Виллибхиттур! Душу поэта объял восторг. Это был голос, ради которого он готов прыгнуть в страшные волны Инда, забрести в самые дикие заросли; этот голос всегда будет властно звать его за собой, перекрывая мощный рев грозы и раскаты грома…
Вени смотрела на поэта увлажненными глазами; в единой фразе она словно выплеснула все, что накопилось у нее на сердце. Поэт вдохновенно заговорил:
— Бог создал в мире много прекрасного, но я поверил, что самое прекрасное то, что отражалось в моих глазах. Я гордился тобою, Вени! Страстные песни коялы[12], качающейся на ветвях, не восхищают так, как твоя красота! Лишь одна песня вела меня за собой, как ведет путника Полярная звезда. Эта песня — ты, Вени. Я люблю тебя! И потому не могу оскорбить любовь других…
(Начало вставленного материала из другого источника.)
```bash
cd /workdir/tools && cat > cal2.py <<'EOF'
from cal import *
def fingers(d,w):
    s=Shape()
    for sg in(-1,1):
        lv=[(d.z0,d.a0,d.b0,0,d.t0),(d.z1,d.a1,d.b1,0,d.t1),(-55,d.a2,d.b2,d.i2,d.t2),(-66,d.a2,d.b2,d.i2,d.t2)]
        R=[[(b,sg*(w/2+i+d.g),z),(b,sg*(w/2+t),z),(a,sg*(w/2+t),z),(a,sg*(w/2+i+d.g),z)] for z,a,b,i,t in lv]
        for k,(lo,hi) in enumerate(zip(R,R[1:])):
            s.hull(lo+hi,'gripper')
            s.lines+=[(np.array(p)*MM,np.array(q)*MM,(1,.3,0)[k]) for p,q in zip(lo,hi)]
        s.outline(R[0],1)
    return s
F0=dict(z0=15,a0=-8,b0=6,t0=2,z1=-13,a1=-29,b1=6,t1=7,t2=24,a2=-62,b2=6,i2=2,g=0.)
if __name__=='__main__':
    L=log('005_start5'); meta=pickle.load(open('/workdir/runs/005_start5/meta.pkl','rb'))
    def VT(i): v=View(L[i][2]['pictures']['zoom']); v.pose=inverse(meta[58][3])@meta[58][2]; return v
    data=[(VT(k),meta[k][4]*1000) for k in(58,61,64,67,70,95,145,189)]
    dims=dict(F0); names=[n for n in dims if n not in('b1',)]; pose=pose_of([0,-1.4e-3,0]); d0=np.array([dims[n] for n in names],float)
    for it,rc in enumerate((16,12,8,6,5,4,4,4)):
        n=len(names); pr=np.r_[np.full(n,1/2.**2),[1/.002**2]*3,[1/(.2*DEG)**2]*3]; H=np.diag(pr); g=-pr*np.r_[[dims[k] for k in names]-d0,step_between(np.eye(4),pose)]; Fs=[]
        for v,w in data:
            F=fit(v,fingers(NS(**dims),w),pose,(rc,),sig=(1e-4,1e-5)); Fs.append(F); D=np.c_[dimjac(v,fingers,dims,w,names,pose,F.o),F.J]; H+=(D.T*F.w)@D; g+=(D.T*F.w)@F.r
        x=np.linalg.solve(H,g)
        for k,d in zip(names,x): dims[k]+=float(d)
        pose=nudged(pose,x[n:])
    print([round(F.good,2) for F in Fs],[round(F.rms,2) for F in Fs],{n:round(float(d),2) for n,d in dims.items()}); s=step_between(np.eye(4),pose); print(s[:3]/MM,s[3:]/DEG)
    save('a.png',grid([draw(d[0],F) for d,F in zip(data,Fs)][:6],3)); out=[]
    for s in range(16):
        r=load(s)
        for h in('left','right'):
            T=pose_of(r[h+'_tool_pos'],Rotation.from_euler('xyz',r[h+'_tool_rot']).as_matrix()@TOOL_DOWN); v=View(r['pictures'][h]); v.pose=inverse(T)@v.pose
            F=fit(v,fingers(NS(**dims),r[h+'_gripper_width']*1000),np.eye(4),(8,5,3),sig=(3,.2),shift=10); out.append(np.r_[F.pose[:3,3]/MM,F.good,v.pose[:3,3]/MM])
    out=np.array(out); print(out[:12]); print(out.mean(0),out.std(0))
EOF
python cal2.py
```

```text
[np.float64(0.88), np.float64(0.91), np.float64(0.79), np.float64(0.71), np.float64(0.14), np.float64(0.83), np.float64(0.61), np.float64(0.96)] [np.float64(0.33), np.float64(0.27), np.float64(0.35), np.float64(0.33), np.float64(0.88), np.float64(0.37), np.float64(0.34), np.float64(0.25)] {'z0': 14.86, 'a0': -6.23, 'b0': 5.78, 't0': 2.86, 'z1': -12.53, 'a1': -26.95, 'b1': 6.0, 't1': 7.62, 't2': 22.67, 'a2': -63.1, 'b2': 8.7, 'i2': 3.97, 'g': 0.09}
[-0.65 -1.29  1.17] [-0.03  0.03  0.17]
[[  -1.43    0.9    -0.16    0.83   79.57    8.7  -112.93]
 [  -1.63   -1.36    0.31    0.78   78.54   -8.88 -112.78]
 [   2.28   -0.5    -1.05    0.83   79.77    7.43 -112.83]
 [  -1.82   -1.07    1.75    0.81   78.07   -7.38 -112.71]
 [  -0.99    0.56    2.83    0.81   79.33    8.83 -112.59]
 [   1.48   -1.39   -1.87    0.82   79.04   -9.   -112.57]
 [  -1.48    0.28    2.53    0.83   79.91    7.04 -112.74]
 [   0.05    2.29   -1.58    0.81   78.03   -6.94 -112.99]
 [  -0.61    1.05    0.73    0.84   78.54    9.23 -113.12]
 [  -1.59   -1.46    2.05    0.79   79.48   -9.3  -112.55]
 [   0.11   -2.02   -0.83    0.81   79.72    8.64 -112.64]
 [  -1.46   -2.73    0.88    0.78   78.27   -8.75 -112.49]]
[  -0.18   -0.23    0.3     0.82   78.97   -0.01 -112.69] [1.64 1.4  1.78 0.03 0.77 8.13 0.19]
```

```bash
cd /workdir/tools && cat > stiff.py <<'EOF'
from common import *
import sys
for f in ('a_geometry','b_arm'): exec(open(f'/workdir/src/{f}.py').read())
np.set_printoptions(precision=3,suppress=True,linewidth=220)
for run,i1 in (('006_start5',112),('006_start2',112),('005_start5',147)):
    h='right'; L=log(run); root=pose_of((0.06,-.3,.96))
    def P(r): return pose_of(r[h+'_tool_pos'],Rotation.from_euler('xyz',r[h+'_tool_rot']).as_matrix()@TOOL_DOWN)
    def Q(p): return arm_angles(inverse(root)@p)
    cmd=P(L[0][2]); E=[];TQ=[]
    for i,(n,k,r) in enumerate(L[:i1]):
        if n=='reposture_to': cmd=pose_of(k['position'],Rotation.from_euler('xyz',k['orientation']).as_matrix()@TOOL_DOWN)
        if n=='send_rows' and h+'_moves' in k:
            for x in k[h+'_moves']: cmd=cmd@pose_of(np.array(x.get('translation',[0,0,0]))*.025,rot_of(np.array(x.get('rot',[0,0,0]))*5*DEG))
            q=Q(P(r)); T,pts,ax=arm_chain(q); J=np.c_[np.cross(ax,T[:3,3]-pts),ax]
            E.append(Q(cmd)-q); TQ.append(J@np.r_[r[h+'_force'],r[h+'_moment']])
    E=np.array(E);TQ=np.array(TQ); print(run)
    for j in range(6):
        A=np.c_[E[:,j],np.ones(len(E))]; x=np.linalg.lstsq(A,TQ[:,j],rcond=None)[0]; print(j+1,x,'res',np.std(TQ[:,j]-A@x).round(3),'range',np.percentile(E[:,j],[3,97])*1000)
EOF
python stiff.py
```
Услышав эти слова, Нилуфар приникла головой к камню. Сердце ее забилось от радости, — словно счастье, раскрыв крылья над душой, осенило ее своей тенью. И это теперь, когда вокруг нее простирается ужасная мертвая пустыня и она бредет далеко-далеко — усталая, изнуренная зноем, тщетно взывающая о помощи.
— Вени! — продолжал Виллибхиттур, — Ты зажгла пламя первой любви во мне. Как перезвон колец на твоих ногах, звучали струны моей вúны[13] в вечерний час; когда над хижинами начинала расстилаться серая дымка сумерек. И каждый раз рвалась к губам моим мольба, но ты была холодна как лед. Даже мои песни не могли проникнуть в непроходимый лес твоей гордости. Теперь опять спадает зной. Вени, верни мне свежий туман рассвета, я хочу снова воспевать волнение страсти. И жар полудня сгинет от уносящих вдаль воспоминаний. Лишь одного я желаю — быть рядом с тобой. Я верю тебе и сейчас, потому что любовь моя искренна. В жизни много раз придется испытывать удары судьбы. И пусть сочится кровь из ран на моих ногах, я все равно иду вперед. А ты? Ты словно камень, Вени! Разве ты познала боль души моей? «Этот добрый и тихий поэт! — говорила обо мне ты. — Он прячет в душе боль веков!» И ты думаешь, эта боль никогда не вырвется?! Есть предел греху! И когда истощится мое терпение, ты увидишь, как моя песня взметнется огненным языком!